The Isle of Working Man
South Africa should establish economic enclaves that are free from normal rules, similar to what Hong Kong is doing for China.
Minister of Trade and Industry Rob Davies’s new special economic zones fall in the politicians’ old syllogism: we have economic problems; something needs to be done; other countries are doing this; we must do this.
Reality may sober the dream. Special economic zones are supposed to work where the industrial development zones failed. The latter were placed in the most strategic economic nodes—at international airports and sea ports. Taxpayers poured into them R5.3-billion directly and more than R6-billion if one considers all indirect expenses and budgetary allocations. In 10 years the industrial development zones only attracted investment worth R11.8-billion, which, at the most optimistic average rate of taxable retained earnings of 10%, mean taxpayers will never get a meaningful return on their investment.
Employment figures were also disappointing. Most jobs were generated by the building of infrastructure rather than by the businesses such infrastructure was supposed to attract—the majority of the 33 000 was construction and temporary jobs.

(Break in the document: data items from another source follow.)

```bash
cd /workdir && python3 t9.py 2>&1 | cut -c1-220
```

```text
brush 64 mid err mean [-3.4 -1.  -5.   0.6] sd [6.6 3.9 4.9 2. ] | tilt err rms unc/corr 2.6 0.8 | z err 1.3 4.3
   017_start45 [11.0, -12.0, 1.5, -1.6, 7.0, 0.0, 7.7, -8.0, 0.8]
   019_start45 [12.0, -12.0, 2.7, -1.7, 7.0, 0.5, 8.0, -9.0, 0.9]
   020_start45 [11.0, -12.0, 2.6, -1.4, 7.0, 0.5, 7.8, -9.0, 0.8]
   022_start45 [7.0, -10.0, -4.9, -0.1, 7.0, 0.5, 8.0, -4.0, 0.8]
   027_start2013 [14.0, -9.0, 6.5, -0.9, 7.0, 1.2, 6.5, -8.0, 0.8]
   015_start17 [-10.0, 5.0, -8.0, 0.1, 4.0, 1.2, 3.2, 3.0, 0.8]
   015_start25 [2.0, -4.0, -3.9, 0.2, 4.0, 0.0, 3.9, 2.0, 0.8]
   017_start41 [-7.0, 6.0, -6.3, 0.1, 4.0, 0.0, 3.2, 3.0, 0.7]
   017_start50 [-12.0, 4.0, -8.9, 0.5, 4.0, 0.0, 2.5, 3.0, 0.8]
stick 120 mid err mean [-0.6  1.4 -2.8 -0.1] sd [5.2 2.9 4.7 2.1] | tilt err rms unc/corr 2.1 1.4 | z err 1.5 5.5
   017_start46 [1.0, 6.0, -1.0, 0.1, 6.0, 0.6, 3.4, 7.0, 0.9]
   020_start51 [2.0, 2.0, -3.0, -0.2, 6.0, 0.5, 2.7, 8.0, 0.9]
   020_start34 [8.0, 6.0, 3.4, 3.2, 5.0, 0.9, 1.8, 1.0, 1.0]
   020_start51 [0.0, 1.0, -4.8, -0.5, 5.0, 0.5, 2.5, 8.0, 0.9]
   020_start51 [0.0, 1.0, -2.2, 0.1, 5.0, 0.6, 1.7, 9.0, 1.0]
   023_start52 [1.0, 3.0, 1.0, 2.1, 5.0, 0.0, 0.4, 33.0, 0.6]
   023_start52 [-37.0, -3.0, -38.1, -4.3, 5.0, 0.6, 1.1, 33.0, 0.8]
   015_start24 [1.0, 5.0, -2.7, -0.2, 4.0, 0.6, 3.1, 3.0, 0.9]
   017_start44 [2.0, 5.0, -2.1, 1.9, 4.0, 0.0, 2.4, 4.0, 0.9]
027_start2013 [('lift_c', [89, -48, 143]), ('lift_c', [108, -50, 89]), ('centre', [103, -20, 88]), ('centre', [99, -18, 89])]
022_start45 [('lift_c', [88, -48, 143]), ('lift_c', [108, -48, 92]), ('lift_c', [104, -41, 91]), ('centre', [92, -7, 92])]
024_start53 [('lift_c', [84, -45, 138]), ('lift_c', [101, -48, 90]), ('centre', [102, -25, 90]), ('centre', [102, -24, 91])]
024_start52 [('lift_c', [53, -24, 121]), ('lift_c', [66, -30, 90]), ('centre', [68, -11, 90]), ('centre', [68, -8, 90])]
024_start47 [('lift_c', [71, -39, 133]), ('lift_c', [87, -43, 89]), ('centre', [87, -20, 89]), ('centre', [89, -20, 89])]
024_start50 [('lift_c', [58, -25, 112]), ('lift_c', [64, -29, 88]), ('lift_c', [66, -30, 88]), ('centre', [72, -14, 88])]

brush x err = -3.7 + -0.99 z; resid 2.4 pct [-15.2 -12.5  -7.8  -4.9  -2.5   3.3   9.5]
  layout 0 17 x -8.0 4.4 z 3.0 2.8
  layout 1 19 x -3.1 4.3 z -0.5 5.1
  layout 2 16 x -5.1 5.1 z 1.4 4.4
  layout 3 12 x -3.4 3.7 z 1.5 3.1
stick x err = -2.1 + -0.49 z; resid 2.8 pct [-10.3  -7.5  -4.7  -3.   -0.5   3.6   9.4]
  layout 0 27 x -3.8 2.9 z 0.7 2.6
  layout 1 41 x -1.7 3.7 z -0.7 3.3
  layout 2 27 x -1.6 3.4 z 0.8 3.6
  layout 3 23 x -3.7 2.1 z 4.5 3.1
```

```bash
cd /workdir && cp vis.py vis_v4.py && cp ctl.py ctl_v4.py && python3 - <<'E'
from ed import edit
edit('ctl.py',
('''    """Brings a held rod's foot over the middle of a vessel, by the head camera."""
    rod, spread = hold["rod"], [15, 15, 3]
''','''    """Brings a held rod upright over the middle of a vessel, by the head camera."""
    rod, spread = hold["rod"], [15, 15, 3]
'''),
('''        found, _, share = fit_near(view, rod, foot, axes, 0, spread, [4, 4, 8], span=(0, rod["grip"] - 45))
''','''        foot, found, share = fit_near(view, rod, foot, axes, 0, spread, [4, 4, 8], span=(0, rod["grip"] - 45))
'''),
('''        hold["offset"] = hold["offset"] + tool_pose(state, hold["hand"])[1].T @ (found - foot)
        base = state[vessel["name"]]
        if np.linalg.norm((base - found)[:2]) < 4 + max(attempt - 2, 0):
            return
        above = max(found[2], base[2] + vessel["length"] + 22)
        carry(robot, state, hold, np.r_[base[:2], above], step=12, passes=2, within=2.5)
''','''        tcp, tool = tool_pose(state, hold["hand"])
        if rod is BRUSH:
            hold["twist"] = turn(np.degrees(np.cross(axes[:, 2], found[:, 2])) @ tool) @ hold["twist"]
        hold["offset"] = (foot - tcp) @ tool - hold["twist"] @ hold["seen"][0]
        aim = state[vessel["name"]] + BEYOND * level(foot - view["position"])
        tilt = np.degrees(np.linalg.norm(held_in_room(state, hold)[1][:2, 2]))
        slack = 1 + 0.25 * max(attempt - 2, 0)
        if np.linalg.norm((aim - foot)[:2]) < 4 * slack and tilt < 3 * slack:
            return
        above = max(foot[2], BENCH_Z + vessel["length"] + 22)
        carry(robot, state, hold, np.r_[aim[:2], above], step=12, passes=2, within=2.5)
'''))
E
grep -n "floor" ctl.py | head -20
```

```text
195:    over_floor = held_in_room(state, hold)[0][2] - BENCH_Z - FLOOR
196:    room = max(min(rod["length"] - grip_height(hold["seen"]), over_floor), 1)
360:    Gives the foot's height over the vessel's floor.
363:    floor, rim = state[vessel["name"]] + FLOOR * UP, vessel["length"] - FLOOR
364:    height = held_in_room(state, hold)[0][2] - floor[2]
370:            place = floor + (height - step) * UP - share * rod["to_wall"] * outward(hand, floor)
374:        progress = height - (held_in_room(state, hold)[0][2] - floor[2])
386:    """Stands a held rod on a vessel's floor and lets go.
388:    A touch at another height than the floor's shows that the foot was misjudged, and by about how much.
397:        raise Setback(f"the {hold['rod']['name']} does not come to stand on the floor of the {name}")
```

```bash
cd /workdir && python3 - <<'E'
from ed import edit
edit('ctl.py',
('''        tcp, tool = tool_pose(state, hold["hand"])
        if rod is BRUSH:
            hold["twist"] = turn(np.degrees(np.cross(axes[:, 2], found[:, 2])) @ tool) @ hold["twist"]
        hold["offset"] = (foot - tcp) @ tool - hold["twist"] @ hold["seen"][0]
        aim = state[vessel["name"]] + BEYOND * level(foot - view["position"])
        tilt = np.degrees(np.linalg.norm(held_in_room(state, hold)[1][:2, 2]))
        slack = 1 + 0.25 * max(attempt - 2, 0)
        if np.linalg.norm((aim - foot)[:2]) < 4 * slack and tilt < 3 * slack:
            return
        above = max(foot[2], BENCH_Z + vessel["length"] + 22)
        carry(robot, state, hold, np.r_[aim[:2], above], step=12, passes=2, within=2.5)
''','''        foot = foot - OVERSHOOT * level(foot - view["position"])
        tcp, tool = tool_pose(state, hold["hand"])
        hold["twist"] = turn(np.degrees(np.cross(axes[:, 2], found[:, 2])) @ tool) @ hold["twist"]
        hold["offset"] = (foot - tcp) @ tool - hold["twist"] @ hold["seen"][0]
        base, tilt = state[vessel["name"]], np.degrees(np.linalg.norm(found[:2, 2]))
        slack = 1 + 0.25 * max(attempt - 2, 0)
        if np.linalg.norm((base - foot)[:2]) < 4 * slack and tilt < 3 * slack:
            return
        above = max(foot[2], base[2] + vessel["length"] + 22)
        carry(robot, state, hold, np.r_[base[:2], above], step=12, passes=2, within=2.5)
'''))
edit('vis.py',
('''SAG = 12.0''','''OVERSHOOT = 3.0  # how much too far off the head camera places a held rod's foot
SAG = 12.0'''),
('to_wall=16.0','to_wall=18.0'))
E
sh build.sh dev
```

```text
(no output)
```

There is consensus that the industrial development zones did not work as intended. But Davies assures us that the same concept, repackaged under the new name of special economic zones, will work just fine in remote rural areas and wants Parliament to write him a blank cheque to make it so. He wants the statutory power to create these economic zones where he wishes and establish in them unique regulatory and fiscal rules. He also wants the power to give businesses located in them as many subsidies as he deems necessary, including grants, loans, tax breaks, discounted electricity and free infrastructure.
When asked why Parliament could not approve an entire package of subsidies given to an economic zone on a case-by-case basis rather than giving a blank cheque to the minister for all, Davies’s advisers answered that it would take too long and each case was too different to be dealt with legislatively. Therefore, taxpayers will have no say over what the new beneficiaries will get of this extension of the welfare state to industrialists.
An additional problem, of a constitutional nature, is that the economic zones violate the equality clause in our Constitution in that those manufacturing in them would pay less taxes and abide by a different set of rules than those doing exactly the same thing outside them.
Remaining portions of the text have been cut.